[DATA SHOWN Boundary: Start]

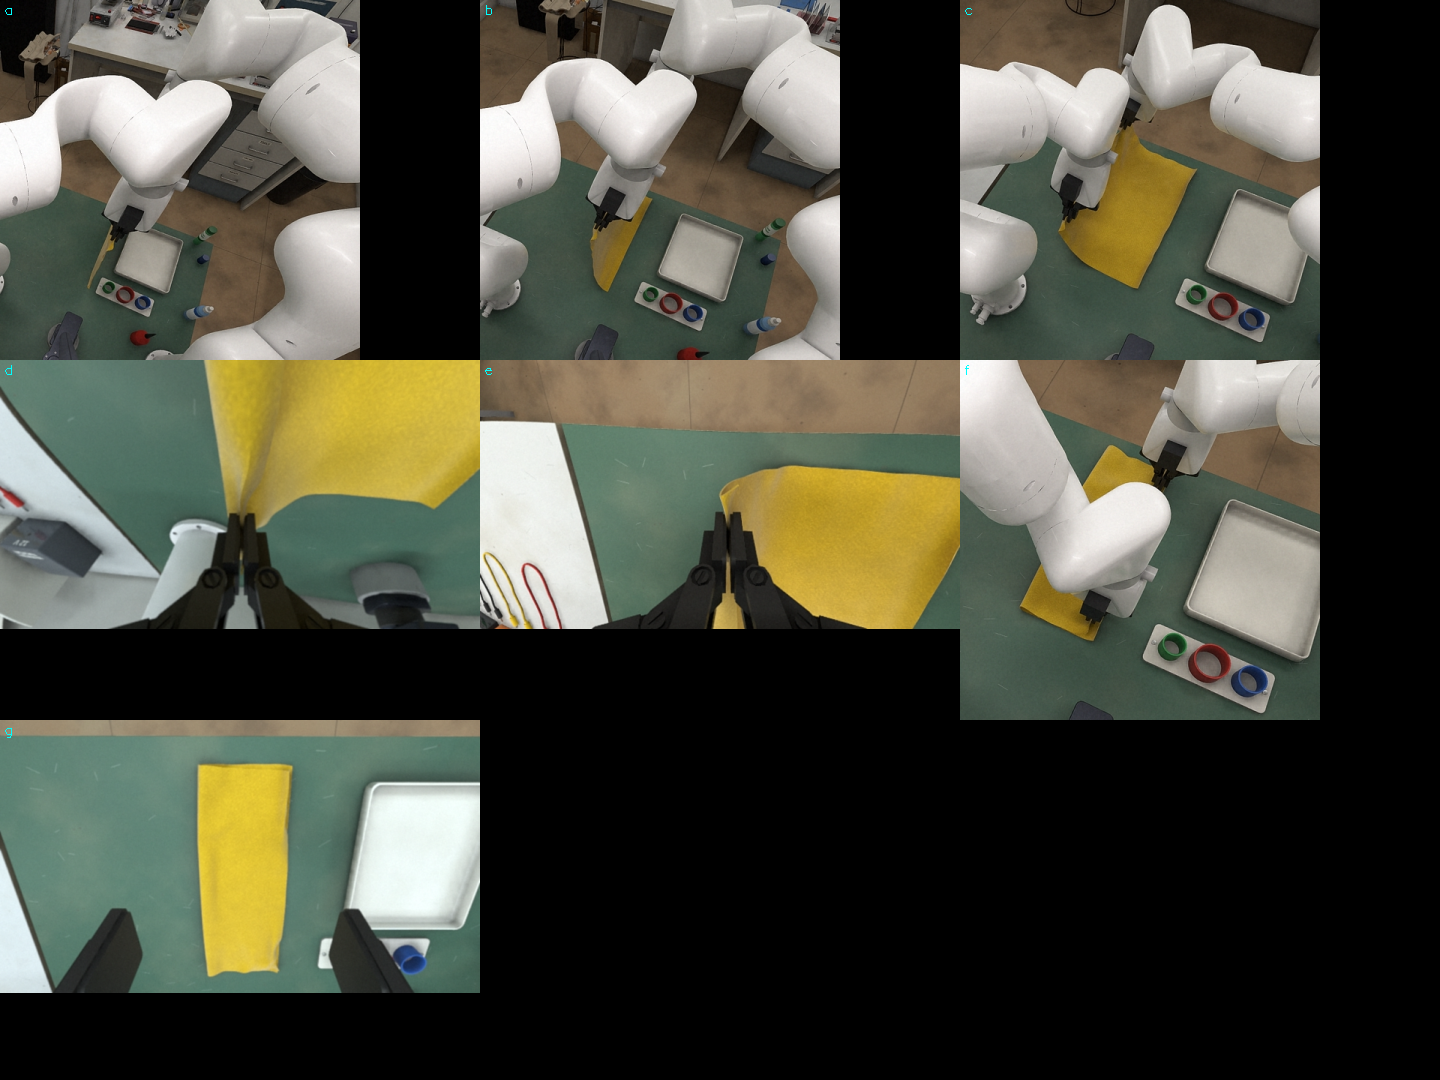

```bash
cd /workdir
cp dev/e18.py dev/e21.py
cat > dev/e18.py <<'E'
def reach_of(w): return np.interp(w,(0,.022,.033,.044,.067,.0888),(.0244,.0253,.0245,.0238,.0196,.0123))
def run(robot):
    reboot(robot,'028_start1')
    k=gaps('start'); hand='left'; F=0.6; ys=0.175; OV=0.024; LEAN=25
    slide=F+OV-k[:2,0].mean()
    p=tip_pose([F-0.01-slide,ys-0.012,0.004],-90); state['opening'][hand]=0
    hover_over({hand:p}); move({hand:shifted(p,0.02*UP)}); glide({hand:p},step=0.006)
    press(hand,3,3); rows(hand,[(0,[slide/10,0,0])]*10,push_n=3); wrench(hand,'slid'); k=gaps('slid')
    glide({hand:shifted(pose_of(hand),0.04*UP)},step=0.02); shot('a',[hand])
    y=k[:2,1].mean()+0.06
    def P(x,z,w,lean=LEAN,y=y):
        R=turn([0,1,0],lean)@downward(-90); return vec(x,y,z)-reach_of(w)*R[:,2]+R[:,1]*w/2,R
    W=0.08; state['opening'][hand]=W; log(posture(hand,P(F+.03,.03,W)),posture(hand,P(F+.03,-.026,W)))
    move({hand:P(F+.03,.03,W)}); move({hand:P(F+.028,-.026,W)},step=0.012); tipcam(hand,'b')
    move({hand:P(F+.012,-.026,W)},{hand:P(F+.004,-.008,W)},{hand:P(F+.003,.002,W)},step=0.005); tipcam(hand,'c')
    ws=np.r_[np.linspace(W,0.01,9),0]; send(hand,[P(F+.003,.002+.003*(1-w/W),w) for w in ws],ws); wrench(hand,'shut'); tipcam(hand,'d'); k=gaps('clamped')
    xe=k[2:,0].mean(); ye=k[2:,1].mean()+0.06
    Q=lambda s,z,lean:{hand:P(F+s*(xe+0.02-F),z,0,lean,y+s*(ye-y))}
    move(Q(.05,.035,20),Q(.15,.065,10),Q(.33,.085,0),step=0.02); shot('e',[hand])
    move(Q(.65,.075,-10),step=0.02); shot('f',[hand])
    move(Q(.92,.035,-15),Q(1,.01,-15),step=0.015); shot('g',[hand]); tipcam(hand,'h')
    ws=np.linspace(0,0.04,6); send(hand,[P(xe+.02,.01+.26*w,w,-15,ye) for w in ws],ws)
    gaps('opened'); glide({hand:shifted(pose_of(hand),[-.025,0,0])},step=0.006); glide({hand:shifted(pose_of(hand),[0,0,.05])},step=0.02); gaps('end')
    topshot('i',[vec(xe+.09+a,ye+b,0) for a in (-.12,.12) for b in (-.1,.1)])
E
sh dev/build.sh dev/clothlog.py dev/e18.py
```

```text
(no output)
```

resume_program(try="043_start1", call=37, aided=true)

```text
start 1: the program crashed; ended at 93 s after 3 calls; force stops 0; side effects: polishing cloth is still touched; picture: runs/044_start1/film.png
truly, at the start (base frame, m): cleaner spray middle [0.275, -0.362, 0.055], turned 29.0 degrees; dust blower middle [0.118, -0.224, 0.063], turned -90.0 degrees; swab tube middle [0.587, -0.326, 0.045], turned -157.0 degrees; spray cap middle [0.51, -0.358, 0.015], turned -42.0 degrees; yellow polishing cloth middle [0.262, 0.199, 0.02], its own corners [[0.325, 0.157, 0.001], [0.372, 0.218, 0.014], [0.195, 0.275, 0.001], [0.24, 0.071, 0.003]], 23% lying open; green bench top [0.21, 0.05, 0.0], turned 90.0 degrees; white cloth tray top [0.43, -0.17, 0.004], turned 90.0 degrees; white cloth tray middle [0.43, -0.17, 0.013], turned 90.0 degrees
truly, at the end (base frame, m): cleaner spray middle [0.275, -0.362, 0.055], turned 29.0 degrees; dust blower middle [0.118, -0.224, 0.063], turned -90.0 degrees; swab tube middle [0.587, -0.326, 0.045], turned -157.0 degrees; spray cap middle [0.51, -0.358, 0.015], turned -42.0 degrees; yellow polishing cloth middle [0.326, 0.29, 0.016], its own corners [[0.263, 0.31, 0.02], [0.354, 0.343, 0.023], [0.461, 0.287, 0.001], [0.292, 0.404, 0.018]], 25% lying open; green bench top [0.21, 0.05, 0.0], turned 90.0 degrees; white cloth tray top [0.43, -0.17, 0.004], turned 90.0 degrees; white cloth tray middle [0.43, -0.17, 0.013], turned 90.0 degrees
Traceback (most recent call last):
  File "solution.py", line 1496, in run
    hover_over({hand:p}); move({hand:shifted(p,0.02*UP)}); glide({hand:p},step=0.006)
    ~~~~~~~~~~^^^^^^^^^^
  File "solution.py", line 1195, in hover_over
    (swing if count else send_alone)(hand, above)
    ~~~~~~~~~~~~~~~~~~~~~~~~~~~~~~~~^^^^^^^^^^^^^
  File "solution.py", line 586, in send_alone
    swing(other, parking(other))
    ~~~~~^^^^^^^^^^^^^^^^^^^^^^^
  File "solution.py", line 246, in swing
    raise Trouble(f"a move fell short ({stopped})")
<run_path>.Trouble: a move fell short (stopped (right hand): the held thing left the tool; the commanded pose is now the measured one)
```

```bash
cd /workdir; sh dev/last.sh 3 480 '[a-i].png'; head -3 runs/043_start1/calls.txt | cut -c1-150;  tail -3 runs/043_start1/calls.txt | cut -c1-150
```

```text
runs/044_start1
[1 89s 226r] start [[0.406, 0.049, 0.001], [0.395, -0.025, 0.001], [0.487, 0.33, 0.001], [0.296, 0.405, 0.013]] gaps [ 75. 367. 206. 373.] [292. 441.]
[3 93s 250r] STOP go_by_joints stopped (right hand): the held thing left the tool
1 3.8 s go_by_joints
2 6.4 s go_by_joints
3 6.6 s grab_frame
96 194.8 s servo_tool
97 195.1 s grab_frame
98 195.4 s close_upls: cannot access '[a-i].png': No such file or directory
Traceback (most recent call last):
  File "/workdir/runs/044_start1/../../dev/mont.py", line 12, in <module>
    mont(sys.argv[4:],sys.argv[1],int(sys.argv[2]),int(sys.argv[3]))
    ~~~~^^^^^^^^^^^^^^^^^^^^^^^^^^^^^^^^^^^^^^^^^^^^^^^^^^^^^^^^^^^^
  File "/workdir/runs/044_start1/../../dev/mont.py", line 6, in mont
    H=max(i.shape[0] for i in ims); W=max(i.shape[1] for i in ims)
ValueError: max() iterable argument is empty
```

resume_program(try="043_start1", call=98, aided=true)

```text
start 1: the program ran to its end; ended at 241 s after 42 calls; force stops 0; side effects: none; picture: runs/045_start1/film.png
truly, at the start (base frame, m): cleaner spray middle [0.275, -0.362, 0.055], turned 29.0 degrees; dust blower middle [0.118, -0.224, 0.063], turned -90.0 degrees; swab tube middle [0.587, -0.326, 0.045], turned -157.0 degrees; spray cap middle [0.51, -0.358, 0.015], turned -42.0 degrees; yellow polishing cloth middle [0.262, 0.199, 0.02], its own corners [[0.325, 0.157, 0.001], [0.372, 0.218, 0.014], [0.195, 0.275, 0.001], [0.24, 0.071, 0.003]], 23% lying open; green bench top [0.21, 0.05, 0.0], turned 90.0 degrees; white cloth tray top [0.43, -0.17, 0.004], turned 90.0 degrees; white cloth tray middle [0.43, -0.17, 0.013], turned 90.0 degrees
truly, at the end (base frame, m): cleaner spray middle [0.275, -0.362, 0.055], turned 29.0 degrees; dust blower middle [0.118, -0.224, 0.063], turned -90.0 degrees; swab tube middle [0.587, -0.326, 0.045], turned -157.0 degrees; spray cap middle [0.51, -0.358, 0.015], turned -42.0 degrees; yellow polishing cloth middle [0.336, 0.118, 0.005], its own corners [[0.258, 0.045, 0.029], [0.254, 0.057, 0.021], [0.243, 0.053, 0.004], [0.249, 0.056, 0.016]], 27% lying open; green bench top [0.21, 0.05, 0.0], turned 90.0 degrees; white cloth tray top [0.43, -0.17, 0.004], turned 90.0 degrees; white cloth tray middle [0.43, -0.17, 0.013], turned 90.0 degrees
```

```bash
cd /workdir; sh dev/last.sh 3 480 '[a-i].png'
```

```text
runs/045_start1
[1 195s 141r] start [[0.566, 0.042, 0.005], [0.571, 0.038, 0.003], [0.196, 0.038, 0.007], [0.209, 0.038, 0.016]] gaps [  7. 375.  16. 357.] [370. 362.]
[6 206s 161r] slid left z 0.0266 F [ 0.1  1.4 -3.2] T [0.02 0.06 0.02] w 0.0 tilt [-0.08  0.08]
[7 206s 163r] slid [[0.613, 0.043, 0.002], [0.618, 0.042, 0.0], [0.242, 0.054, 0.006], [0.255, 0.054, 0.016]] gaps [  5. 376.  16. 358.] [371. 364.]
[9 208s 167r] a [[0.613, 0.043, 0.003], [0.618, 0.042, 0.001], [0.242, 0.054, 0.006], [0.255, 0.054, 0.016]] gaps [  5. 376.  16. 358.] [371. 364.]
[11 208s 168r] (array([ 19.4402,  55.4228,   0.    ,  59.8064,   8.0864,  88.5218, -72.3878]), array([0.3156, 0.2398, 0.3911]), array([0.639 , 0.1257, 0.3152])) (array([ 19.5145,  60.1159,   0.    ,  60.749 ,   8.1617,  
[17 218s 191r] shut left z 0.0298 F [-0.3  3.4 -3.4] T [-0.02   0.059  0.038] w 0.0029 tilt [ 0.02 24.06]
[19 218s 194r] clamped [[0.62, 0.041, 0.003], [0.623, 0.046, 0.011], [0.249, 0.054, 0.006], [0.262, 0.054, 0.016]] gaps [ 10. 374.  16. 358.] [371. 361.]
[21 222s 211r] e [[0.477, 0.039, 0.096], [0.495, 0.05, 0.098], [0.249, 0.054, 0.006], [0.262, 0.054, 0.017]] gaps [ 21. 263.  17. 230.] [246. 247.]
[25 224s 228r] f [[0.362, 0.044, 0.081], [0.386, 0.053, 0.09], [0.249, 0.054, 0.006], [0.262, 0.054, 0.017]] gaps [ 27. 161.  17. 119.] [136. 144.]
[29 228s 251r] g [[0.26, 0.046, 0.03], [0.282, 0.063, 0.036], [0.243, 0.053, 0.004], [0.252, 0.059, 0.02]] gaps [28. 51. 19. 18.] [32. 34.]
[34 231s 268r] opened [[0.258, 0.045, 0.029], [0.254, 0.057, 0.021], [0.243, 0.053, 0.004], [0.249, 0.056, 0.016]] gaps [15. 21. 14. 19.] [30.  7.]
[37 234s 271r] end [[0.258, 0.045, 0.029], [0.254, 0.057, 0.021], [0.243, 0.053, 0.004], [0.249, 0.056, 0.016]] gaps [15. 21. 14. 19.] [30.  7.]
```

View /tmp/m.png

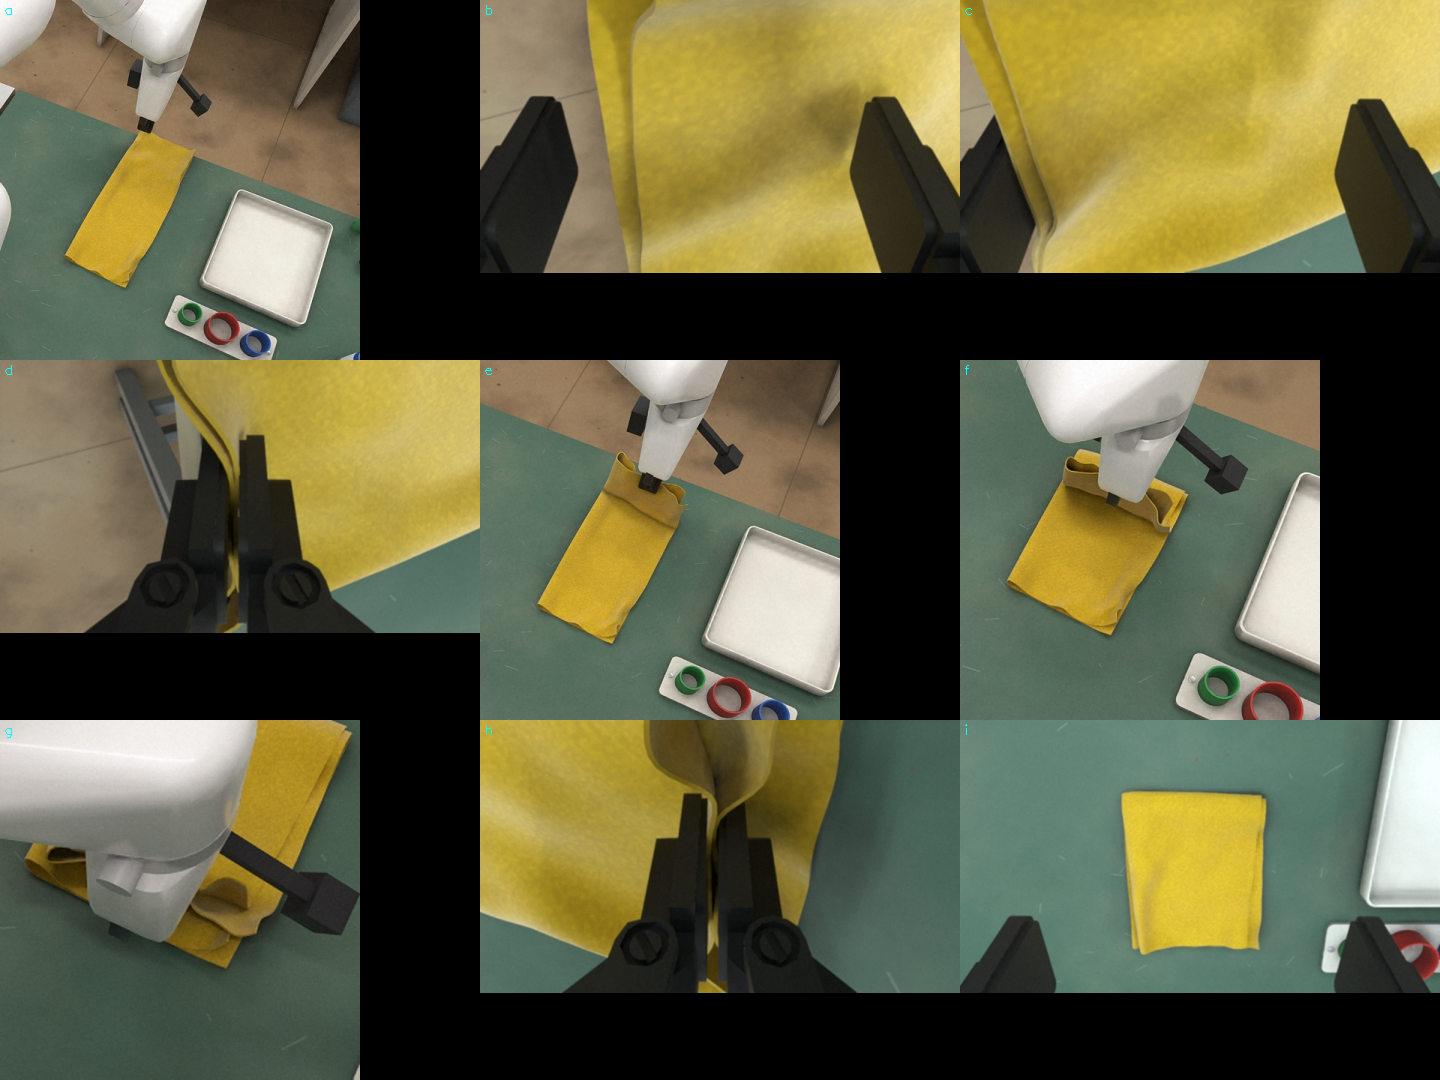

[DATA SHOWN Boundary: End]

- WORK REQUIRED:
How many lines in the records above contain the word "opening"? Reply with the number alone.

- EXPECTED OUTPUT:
2